- Я просто хотел поблагодарить вас, - начал я, влезая на соседний табурет. - Вы настоящий артист, мистер Суит.
- Зови меня "Тутс", сынок. Я не кусаюсь.
- Хорошо, пусть будет "Туте".
Лицо у него было широкое, темное и морщинистое, будто брикет выдержанного табаку. Густые волосы цветом напоминали сигарный пепел. Тело пианиста распирало синий саржевый костюм так, что он едва не трещал по швам, но ноги в черно-белых туфлях были маленькие и изящные, как у женщины.
- Мне понравился блюз, который вы сыграли в конце.
- Я написал его когда-то в Хьюстоне, на обратной стороне салфетки, - рассмеялся он. Внезапная белизна его улыбки расколола темное лицо. На одном из передних зубов показалась золотая коронка с вырезом в форме перевернутой пятиконечной звезды. Я заметил это.
- Это ваш родной город?
- Хьюстон? Господи, нет, я просто был там на гастролях.
- А откуда вы родом?
- Я-то? Я - паренек из Нью-Орлеана, со всеми моими потрохами. Перед тобой мечта антрополога. Я играл в дешевых борделях Сторивилла, когда мне не было и четырнадцати. Знавал всю эту шайку: Банка, Джелли и Сачельмаута. Потом тронул вверх по реке, в Чикаго. Хо-хо-хо. - Туте расхохотался и хлопнул себя рукой по крупным коленям. В полумраке сверкнули перстни на его толстых пальцах.

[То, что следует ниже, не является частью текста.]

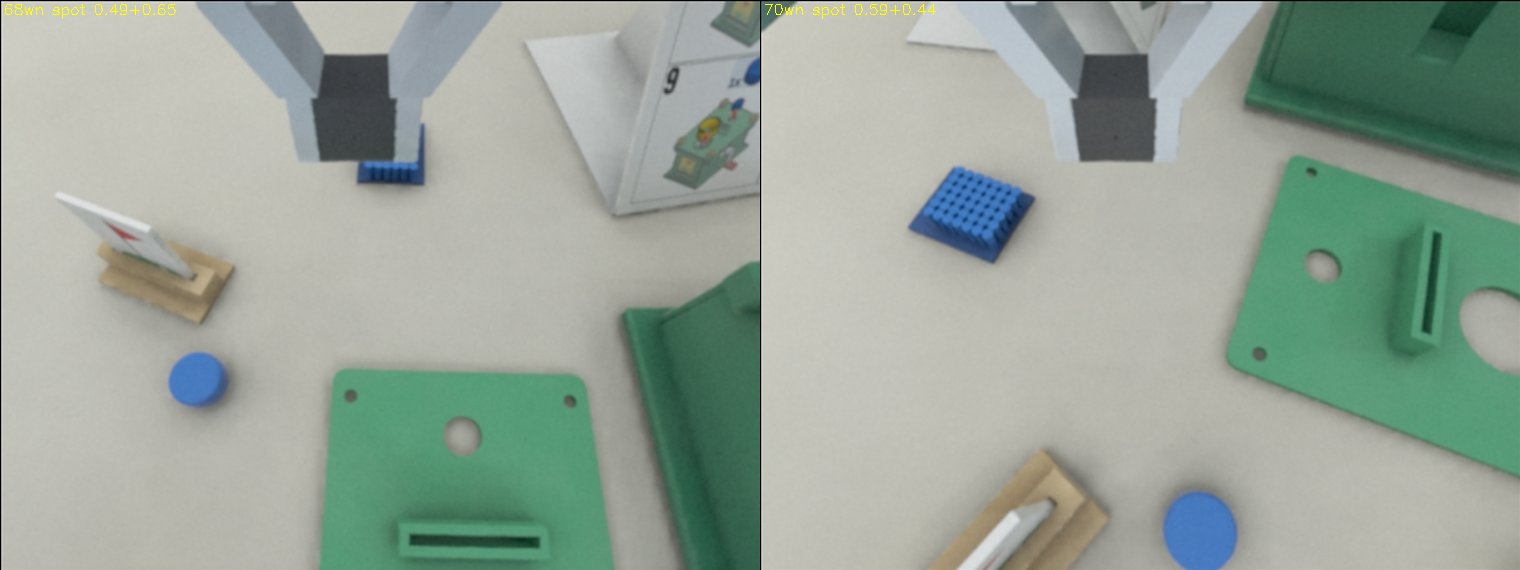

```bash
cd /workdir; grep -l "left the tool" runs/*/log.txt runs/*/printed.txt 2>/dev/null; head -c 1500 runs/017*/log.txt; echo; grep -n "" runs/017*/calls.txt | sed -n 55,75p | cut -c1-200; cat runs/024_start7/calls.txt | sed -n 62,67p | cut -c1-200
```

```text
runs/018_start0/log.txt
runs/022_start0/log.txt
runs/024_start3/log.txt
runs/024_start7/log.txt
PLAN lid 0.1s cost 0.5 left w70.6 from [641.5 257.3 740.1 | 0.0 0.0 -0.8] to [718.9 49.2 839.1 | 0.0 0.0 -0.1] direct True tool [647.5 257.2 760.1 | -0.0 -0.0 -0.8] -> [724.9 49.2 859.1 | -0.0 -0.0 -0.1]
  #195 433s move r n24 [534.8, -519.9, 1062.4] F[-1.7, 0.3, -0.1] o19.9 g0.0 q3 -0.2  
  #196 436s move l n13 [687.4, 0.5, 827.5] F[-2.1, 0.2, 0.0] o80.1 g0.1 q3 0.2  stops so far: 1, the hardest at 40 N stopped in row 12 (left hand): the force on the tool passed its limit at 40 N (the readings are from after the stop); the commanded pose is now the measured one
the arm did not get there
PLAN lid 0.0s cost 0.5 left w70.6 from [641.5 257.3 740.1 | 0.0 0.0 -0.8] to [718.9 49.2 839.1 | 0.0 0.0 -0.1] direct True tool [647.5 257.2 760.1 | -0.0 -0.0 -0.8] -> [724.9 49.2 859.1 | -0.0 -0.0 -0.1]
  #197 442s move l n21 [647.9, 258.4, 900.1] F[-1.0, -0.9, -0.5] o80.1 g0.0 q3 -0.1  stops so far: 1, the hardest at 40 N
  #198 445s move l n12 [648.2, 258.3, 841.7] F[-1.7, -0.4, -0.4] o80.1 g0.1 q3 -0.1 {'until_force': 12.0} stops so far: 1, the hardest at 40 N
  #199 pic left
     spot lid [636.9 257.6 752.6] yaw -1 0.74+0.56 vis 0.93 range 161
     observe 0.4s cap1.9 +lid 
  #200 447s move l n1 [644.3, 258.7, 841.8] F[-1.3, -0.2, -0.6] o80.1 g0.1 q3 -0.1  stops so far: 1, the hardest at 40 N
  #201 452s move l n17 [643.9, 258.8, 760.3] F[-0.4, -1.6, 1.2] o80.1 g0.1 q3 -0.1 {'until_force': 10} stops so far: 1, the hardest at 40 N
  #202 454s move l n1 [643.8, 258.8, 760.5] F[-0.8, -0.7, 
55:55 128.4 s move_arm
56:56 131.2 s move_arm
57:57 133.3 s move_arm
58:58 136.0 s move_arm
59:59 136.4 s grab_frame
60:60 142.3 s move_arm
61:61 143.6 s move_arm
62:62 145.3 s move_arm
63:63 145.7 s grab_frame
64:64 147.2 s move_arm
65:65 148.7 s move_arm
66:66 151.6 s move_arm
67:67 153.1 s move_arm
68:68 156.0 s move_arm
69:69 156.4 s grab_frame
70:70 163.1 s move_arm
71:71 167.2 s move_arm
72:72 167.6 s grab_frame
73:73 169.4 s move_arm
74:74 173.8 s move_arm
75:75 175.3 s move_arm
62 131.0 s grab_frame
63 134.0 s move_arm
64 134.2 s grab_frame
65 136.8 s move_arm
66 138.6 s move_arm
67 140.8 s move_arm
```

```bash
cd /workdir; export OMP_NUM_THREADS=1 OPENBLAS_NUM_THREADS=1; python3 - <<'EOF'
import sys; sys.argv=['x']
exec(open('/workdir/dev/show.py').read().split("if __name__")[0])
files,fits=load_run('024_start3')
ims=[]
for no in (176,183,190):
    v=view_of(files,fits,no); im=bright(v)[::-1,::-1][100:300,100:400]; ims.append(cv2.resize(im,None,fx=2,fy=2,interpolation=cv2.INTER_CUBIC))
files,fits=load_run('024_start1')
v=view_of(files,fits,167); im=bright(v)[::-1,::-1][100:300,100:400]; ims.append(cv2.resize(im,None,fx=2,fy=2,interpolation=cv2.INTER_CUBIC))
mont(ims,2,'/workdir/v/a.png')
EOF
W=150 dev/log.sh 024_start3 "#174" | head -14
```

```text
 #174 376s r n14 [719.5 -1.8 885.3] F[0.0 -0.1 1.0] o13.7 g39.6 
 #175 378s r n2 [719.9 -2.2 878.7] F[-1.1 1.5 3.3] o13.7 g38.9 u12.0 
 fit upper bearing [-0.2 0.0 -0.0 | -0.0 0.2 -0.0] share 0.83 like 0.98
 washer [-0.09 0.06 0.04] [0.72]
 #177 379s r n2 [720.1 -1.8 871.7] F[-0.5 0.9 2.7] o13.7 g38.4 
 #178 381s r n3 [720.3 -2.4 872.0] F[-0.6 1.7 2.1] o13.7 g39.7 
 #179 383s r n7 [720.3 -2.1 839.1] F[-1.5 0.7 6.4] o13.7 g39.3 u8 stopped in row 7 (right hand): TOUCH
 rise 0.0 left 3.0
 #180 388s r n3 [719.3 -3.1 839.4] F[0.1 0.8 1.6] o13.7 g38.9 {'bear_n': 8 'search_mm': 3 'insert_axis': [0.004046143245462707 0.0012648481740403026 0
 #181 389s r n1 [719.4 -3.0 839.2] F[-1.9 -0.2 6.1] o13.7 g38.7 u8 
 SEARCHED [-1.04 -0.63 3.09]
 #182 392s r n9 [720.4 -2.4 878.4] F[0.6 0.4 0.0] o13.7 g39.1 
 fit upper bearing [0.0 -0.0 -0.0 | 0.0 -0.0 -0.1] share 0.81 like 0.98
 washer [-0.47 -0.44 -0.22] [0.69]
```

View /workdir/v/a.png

Я улыбнулся и пригубил напиток.
- Как здорово, должно быть, помнить о многом…
- Ты пишешь книгу, сынок? Уж я-то распознаю писателя быстро, как лис курицу.
- Вы почти угадали, старый лис. Я работаю над очерком для "Лук".
- Неужто, Туте появится в "Лук"? На равных с Дорис Дэй! Ну и дела!
- Не буду вам вкручивать, Туте. Очерк будет о Джонни Фейворите.
- Кто это?
- Певец. Выступал со свинг-бэндом Спайдера Симпсона в начале сороковых.
- Ага. Я помню Спайдера. Ух и барабанил он, мать его, будто отбойными молотками.
- А что вы думаете о Джонни Фейворите?
Темное лицо Эдисона Суита стало невинным, как у студента, прячущего шпаргалку на глазах преподавателя.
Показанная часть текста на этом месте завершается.